Allora si procede ignorandolo ed evitando di rispondere in proposito – come del
resto si fa da decenni con tutte le leggi ecclesiastiche a cui non si vuole
obbedire. Poi però si pretende obbedienza assoluta e incondizionata ad una
norma inesistente, secondo la quale i fedeli avrebbero il diritto inalienabile di ricevere la Comunione sulla mano. Basta una
rapida ricerca per rendersi conto che non esiste alcun documento che fondi tale
presunto diritto; ci sono soltanto dei rescritti con i quali il dicastero
competente della Curia Romana ha concesso
come un’eccezione, alle conferenze episcopali che ne hanno fatto richiesta, la
possibilità di distribuire la santissima Eucaristia deponendola sulle mani dei
fedeli.
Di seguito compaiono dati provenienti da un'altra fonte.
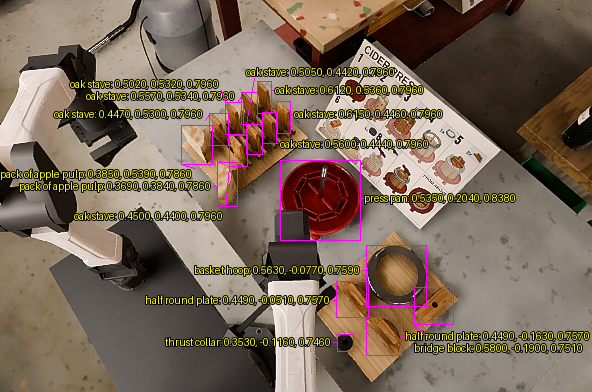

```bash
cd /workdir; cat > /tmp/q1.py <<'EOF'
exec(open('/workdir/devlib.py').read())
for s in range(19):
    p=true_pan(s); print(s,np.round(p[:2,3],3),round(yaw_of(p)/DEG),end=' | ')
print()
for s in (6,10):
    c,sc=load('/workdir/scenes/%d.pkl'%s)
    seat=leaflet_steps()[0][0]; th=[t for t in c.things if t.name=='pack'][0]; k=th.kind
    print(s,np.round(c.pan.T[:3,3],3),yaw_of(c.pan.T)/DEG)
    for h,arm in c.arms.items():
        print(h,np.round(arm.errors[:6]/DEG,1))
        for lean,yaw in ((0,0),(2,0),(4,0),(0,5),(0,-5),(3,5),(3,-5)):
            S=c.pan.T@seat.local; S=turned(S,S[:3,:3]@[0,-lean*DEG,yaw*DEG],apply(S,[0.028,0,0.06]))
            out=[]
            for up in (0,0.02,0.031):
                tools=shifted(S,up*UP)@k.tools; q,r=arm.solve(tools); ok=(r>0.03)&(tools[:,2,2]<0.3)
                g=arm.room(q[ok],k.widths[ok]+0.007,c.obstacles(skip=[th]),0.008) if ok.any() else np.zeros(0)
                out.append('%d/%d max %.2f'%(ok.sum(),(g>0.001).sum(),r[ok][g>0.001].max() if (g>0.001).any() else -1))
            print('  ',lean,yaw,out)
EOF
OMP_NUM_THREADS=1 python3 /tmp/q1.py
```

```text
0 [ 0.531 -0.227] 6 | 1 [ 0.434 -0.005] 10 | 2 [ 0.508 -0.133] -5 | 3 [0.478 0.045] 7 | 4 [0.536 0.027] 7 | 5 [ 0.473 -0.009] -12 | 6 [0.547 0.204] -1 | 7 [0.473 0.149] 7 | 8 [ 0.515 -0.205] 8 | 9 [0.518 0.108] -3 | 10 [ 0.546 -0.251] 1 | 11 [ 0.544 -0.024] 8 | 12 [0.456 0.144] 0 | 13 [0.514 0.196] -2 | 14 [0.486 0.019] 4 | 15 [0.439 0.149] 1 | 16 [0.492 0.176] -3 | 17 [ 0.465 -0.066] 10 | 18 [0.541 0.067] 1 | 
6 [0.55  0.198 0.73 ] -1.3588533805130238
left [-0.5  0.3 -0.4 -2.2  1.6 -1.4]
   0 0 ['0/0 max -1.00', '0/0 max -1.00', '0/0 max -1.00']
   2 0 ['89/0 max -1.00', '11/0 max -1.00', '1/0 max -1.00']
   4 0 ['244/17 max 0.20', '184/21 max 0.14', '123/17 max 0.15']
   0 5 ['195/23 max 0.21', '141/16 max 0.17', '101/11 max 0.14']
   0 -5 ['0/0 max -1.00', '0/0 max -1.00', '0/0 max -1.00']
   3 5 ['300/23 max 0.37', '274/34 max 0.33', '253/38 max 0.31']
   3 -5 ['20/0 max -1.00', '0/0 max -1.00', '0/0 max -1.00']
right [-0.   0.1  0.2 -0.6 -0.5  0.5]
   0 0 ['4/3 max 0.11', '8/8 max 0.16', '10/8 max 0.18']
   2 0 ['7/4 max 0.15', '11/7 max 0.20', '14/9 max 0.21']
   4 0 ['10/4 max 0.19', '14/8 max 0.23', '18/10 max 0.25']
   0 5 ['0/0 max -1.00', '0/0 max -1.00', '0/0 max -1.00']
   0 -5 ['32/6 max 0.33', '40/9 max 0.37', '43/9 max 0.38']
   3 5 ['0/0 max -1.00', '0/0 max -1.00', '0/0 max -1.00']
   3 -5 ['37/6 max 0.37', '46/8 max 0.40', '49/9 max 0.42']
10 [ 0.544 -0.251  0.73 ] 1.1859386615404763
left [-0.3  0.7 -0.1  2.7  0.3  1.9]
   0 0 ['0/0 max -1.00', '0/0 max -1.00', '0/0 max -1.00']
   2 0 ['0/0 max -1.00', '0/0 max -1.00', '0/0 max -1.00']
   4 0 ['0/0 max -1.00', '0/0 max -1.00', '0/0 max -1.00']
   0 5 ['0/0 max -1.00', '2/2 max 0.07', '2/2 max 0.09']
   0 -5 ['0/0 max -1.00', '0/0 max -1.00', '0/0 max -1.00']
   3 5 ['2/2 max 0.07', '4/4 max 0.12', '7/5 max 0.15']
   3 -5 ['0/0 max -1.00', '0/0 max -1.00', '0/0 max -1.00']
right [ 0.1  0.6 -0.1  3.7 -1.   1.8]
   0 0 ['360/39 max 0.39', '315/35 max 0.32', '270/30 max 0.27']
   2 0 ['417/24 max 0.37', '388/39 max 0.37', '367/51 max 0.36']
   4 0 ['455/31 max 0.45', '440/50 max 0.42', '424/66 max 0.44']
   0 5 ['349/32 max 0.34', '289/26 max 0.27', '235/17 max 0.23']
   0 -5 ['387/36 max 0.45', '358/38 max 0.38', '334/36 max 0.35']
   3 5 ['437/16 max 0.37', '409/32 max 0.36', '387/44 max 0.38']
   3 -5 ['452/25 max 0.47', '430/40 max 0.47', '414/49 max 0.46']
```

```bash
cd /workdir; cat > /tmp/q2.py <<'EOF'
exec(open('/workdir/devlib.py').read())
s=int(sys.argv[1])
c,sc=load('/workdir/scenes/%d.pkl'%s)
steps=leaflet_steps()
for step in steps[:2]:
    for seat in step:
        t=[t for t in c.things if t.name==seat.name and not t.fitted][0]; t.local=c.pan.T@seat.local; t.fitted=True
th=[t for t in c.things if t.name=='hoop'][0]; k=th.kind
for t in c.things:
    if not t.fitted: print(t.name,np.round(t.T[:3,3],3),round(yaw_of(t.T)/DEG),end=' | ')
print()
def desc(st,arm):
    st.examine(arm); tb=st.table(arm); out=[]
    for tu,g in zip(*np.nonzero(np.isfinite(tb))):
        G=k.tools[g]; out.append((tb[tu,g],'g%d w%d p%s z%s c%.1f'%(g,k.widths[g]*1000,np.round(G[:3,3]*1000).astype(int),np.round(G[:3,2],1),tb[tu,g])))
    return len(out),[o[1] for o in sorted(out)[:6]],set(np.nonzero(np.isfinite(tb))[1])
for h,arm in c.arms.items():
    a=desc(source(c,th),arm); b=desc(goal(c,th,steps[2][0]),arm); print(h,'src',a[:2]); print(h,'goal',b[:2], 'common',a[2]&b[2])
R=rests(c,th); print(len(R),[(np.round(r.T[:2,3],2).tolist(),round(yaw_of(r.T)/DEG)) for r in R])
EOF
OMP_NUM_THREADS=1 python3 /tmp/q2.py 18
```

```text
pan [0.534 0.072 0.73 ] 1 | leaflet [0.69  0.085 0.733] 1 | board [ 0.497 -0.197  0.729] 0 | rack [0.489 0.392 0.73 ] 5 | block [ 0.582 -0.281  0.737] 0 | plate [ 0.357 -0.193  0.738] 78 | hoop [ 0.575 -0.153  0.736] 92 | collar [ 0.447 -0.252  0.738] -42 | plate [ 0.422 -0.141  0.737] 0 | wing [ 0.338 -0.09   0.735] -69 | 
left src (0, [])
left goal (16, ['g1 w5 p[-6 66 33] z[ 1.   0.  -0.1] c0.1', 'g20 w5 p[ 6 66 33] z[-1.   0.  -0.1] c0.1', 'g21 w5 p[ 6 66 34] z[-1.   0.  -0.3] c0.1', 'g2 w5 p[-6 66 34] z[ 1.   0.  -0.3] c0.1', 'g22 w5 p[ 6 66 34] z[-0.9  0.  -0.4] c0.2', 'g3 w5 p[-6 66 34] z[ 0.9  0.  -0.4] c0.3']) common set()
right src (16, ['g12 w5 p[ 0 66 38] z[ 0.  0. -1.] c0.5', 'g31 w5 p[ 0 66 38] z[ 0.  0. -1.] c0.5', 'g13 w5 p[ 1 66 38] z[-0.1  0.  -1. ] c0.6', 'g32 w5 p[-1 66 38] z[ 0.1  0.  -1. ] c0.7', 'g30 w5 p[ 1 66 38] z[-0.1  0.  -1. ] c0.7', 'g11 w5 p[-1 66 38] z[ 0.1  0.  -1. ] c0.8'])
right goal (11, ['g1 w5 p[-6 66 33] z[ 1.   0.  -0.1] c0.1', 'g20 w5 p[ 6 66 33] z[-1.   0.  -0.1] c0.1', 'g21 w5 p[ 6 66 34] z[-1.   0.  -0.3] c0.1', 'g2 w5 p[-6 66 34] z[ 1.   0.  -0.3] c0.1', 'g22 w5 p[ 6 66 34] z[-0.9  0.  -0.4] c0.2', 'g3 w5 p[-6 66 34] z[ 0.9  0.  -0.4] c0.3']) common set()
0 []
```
Peraltro nessuno degli ultimi Papi canonicamente eletti ha mai
approvato questa prassi; anzi, l’hanno costantemente e manifestamente scoraggiata.
Se è ancora lecito ragionare, una concessione non
stabilisce alcun diritto, né tanto meno costituisce un obbligo per il sacerdote
che – ut aiunt – presiede
l’assemblea. Secondo il vocabolario Treccani della lingua italiana, presiedere significa «essere a capo in
qualità di presidente o di preside, e più genericamente esercitare funzioni
direttive, sovraintendere». Tralasciamo il fatto che il sacerdote, quando
celebra la Messa, non si limita a dirigere un gruppo di convenuti, ma
ripresenta il Sacrificio della Nuova Alleanza in persona Christi.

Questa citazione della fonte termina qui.